Ia berharap dalam 2-3 tahun ke depan, pengguna di pedesaan dapat mengakses layanan pemerintah, alat keuangan, dan sistem informasi dalam bahasa mereka sendiri dengan fitur suara.
Getty Images
Peneliti India kembangkan AI untuk bantu berhenti merokok
Dataset berfokus India ini diharapkan suatu hari nanti memudahkan pengembangan model AI yang dapat digunakan oleh seluruh populasi.
Saat ini, merancang program AI untuk proses kompleks seperti layanan kesehatan sangat menantang.

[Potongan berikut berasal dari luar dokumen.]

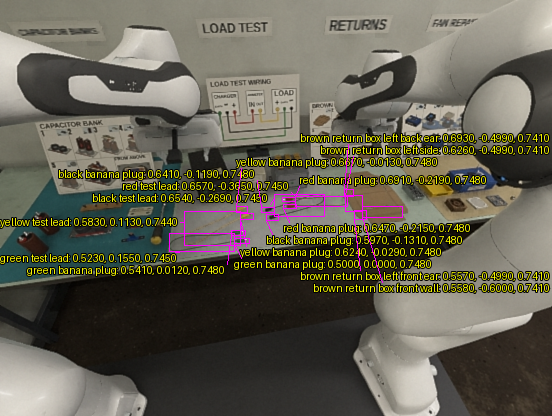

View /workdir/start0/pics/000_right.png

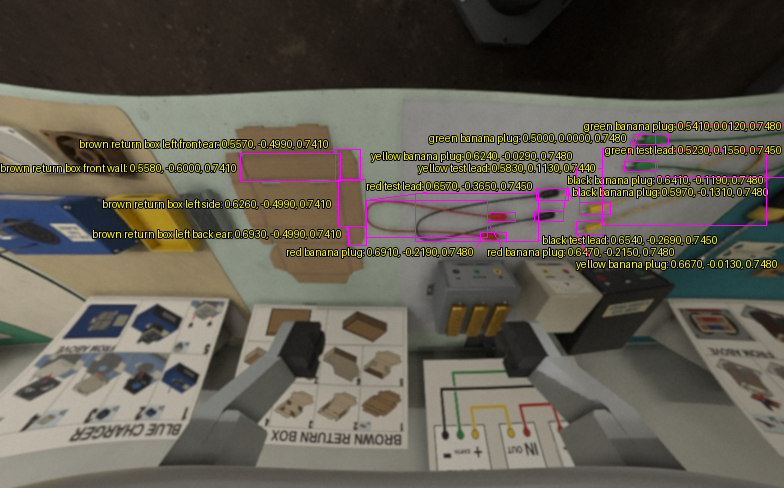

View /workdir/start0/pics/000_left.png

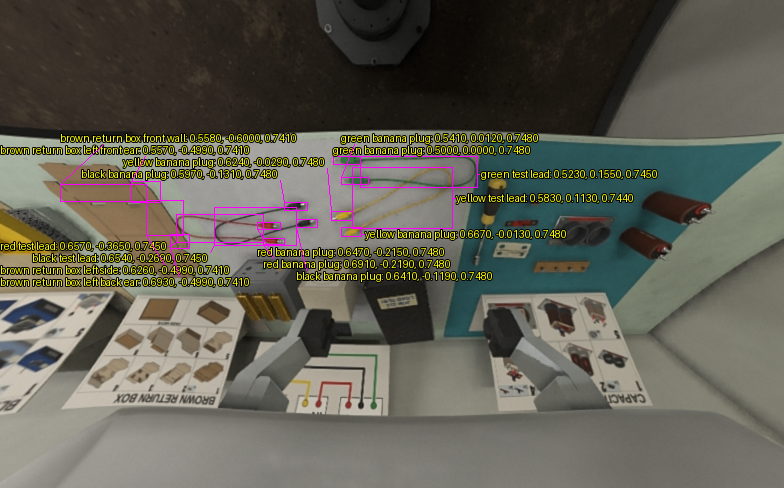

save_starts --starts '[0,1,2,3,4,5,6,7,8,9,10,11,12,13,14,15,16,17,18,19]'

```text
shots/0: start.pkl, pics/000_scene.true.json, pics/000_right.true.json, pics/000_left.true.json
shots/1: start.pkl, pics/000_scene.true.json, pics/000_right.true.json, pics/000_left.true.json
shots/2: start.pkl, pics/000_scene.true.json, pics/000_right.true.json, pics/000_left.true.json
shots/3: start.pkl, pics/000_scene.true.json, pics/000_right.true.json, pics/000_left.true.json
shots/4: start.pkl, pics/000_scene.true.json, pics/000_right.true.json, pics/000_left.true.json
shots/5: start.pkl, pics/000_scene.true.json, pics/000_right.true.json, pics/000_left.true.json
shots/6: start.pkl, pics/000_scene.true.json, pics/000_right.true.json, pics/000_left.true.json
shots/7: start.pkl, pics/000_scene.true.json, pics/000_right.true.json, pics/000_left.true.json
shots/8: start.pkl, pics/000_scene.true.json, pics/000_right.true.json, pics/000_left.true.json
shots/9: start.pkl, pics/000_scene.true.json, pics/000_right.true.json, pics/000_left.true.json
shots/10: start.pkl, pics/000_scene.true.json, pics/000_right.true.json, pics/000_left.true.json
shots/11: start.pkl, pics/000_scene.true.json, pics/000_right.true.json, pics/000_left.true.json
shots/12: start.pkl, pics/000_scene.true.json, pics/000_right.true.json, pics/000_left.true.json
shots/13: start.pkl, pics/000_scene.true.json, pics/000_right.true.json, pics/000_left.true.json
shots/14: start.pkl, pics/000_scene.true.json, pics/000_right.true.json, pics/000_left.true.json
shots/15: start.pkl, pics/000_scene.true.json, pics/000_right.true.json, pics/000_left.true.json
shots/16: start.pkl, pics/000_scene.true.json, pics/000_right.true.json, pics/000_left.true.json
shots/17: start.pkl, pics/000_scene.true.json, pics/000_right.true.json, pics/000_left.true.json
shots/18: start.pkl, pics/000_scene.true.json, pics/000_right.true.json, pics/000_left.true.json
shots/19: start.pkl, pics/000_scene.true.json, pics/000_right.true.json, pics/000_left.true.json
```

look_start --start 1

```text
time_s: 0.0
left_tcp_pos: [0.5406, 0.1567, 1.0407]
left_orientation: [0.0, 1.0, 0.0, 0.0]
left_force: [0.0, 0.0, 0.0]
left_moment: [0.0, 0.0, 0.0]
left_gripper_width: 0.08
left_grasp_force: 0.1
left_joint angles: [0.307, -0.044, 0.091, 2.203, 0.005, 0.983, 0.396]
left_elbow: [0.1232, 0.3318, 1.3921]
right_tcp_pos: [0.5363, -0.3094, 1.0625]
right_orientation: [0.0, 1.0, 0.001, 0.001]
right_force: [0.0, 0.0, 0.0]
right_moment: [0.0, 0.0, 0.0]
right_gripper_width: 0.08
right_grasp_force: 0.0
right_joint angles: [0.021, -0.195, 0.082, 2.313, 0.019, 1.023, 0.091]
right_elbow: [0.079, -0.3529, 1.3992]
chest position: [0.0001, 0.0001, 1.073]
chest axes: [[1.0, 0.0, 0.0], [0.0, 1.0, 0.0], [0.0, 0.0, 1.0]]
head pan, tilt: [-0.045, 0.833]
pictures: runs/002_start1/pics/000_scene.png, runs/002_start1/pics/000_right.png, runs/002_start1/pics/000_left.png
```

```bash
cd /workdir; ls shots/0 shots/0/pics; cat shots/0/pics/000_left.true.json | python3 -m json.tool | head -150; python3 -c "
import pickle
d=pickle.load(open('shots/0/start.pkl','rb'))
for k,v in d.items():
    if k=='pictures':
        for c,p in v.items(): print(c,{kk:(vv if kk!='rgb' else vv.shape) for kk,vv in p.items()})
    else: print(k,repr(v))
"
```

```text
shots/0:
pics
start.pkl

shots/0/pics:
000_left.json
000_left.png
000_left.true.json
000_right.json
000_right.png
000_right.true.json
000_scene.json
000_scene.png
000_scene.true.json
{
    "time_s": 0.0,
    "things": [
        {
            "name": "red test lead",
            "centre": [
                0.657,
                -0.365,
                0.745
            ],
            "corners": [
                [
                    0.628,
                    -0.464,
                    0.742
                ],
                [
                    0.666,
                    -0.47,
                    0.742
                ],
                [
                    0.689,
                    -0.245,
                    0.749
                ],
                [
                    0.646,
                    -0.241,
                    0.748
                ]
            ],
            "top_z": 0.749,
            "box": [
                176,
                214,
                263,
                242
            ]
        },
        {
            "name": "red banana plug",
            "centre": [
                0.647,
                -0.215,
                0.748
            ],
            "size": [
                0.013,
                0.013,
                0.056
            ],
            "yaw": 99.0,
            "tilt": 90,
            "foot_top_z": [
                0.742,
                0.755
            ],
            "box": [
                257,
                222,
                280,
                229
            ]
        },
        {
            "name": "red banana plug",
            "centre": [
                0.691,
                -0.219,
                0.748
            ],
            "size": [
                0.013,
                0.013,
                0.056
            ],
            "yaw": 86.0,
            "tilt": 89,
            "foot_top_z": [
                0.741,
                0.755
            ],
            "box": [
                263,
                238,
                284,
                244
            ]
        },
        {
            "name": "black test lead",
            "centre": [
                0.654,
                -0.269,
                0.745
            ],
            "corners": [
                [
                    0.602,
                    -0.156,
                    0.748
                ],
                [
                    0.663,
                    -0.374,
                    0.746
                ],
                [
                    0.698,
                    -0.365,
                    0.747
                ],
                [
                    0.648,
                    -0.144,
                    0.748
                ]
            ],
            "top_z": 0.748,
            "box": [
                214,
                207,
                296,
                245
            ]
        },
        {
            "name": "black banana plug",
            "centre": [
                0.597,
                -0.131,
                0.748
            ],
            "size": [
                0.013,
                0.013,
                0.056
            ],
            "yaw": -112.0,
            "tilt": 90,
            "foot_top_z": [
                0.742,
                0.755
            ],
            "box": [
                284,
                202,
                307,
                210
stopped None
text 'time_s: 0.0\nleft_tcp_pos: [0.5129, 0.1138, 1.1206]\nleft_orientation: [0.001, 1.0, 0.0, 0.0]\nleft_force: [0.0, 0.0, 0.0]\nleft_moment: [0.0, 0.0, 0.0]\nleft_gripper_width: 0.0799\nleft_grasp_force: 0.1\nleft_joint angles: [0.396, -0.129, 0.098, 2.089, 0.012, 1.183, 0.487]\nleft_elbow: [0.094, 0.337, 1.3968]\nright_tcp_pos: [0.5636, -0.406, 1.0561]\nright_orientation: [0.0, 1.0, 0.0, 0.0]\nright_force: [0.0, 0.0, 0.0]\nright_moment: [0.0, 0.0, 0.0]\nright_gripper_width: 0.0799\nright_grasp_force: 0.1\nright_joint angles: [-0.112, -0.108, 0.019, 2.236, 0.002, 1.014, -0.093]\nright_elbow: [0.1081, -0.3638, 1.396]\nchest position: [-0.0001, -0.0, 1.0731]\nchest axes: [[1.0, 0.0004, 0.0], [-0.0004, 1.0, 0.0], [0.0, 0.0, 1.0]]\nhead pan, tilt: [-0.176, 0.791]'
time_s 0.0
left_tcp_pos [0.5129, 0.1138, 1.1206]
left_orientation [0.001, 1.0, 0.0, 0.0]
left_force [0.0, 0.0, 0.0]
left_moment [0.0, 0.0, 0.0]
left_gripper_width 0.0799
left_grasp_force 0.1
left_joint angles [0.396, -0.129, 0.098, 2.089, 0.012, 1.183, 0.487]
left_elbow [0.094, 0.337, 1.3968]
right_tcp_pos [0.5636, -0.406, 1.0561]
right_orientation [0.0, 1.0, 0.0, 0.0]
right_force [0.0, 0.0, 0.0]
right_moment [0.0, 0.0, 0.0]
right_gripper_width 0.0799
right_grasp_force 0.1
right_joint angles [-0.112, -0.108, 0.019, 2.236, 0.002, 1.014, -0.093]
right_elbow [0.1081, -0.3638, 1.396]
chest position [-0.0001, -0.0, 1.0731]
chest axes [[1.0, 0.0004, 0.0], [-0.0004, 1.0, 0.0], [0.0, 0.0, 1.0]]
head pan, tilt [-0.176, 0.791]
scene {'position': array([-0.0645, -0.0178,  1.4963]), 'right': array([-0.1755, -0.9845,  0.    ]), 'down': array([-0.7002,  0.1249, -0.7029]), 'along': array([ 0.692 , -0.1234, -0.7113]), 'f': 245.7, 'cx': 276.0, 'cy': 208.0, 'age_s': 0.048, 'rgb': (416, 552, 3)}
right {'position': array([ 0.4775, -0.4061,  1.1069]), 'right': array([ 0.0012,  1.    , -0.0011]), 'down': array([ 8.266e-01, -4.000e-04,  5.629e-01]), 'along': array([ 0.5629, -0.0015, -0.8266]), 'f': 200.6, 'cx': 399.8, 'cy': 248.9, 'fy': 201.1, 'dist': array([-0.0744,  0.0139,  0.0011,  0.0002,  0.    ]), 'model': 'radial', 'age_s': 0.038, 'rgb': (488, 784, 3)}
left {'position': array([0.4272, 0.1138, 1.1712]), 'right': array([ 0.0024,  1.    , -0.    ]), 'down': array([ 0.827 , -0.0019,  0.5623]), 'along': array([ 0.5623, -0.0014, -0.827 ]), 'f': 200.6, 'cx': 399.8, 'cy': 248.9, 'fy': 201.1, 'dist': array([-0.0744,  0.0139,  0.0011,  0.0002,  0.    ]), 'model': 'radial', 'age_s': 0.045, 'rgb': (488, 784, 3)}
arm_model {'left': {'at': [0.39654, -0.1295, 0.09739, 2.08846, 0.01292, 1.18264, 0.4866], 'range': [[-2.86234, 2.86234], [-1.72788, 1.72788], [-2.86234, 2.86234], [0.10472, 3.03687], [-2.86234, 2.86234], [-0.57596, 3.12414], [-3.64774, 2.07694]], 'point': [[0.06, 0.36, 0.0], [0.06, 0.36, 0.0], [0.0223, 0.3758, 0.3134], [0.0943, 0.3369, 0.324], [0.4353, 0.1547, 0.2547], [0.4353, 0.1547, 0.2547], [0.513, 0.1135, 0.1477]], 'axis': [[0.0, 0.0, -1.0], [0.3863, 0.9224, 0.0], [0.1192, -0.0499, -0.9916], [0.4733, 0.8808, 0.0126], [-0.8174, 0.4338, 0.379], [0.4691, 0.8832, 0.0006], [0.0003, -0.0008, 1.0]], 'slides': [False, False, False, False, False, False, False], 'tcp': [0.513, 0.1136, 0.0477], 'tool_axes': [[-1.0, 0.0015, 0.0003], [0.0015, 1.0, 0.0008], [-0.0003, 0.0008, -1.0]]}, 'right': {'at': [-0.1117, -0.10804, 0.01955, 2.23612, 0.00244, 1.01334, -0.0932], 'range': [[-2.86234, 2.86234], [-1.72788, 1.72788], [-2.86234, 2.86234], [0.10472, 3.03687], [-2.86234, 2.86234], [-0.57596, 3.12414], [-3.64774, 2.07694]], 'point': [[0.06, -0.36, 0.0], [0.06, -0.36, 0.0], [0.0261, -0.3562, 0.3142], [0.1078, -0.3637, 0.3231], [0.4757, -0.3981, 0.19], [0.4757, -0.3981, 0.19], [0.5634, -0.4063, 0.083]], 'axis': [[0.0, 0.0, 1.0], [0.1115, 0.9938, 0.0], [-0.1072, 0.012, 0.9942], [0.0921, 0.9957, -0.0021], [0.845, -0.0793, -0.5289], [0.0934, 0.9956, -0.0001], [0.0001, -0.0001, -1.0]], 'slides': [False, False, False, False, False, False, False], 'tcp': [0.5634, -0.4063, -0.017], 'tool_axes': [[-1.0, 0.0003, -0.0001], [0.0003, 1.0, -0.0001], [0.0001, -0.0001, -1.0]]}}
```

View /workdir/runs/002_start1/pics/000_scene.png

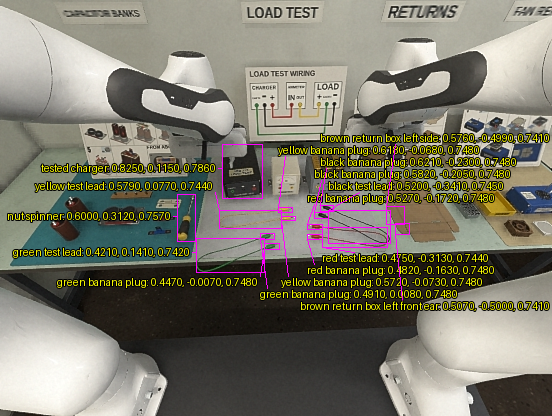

Kshitij Jadhav, associate professor di Koita Centre for Digital Health (IIT Mumbai), sedang mengembangkan program AI untuk membantu orang berhenti merokok.
Ia menjelaskan bahwa orang di tahap berbeda membutuhkan saran berbeda, dan biasanya butuh tenaga profesional terlatih untuk menilai.
Tapi jumlah praktisi yang bisa membantu—apalagi dalam banyak bahasa—terbatas. Karena itu, Prof. Jadhav berharap model AI-nya dapat menjembatani kesenjangan ini.
AI ini "akan mengidentifikasi jenis percakapan yang dibutuhkan, lalu merangkai pertanyaan, menunjukkan empati, dan emosi," ujarnya.
Dan semuanya, mudah-mudahan, bisa dilakukan dalam 22 bahasa. Eksperimen awal sedang berjalan dalam bahasa Inggris dan Hindi.
"Ini akan sangat disesuaikan, bukan sekadar produk jadi," katanya.
Kembali ke jalanan Mumbai, Vineet Sawant telah meningkatkan jumlah paket yang diantarnya dari 10 menjadi sekitar 30 per hari—berkat fitur terjemahan di aplikasi.
Ia yakin ini akan membantu banyak orang seperti dirinya.
"Ini membuat kami merasa diterima. Tidak semua orang paham bahasa Inggris. Ketika aplikasi menggunakan bahasa kami, kami lebih percaya diri dan bekerja lebih baik."